腹腔鏡下子宮頸部温存子宮摘出術(LASH)のメリットとデメリット
腹腔鏡下子宮摘出術は比較的新しい手術法で、患者の負担や回復期間が少ないとされています。子宮頸部を残す部分的な子宮摘出術(子宮頸部温存子宮摘出術、LASH)は、メリットとデメリットがあります。以下に主なポイントをまとめました。
費用
- 腹腔鏡を使用することで入院期間や回復時間が短縮され、医療費が抑えられます。また、早期に仕事や日常生活に復帰できる点も大きな利点です。
子宮頸部の扱い
- 子宮頸部を残すため、手術後に頸部ががんや異形成のリスクにさらされる可能性があります。そのため、将来的に頸部を再摘出する手術が必要になることもあります。

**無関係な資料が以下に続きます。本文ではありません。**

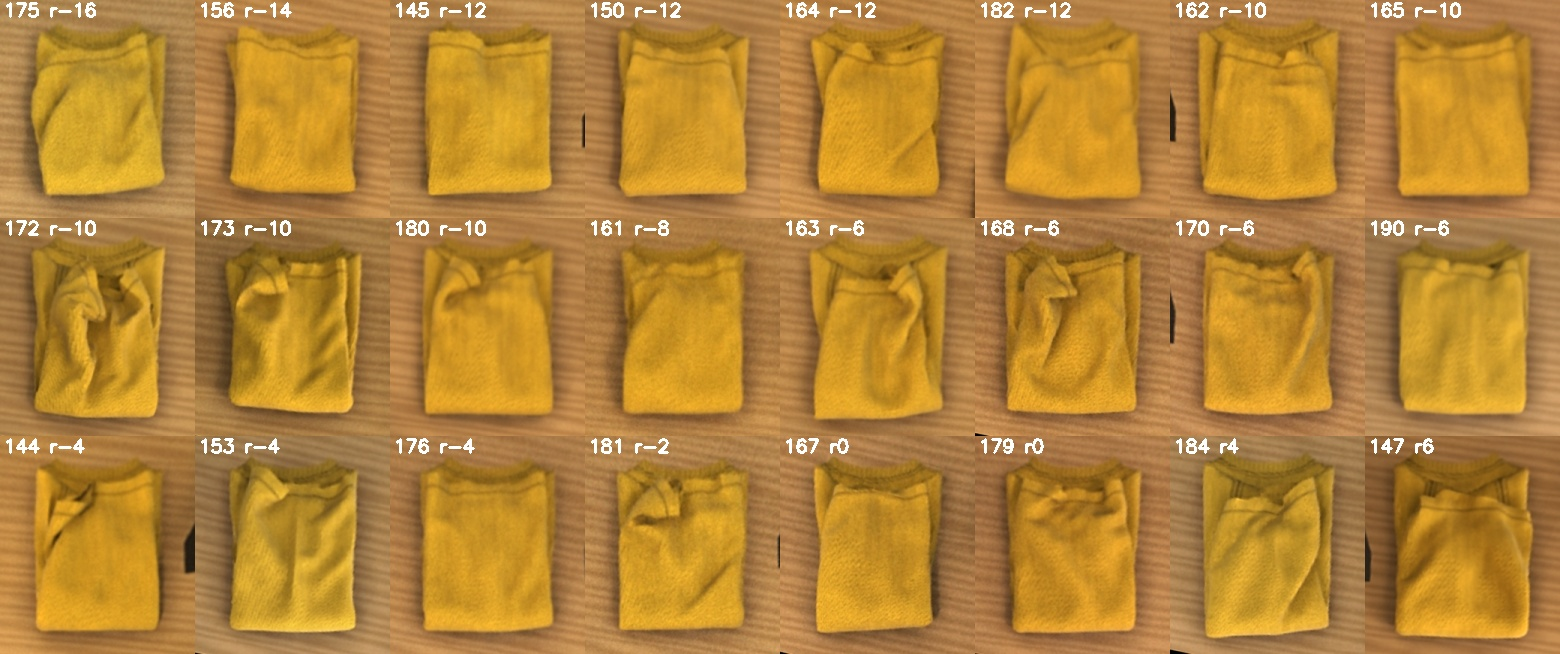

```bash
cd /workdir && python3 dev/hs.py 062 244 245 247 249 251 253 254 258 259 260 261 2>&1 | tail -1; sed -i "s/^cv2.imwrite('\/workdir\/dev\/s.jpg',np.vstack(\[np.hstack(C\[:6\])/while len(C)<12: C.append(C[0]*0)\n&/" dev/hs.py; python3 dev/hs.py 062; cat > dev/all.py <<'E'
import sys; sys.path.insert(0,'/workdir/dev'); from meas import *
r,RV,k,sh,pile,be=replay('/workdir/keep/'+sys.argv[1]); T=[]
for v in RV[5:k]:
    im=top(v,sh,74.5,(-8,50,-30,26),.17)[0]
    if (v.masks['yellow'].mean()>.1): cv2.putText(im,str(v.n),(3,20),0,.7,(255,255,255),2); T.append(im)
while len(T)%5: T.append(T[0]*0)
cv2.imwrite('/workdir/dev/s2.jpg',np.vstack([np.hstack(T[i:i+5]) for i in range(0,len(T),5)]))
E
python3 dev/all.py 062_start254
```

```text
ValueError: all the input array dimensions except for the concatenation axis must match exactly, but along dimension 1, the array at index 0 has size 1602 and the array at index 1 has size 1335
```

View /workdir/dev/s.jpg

一方、頸部を残すことで膣長が保たれ、性的満足度が維持されやすいというメリットがあります。
侵襲性
- 腹腔鏡手術は開腹手術に比べて侵襲が少なく、出血量が減少し、切開部位の感染リスクも低減します。
リスク回避
- 子宮頸部を温存することで、尿管・膀胱・腸への損傷リスクが低くなります。
傷跡と瘢痕組織
- 約1.2cm程度の小さな切開で済むため、従来の子宮摘出術に比べて傷跡が目立ちにくく、瘢痕組織の形成も少なくなります。また、腹腔鏡下での手術は病変組織や大きな筋腫の除去も高精度で行えるため、余計な組織損傷が減ります。
生殖能力への影響
- 子宮を摘出するため、妊娠は不可能になります。これはライフスタイルや年齢、健康状態によっては望ましい選択となりますが、将来的に子どもを望む女性にとっては大きなデメリットです。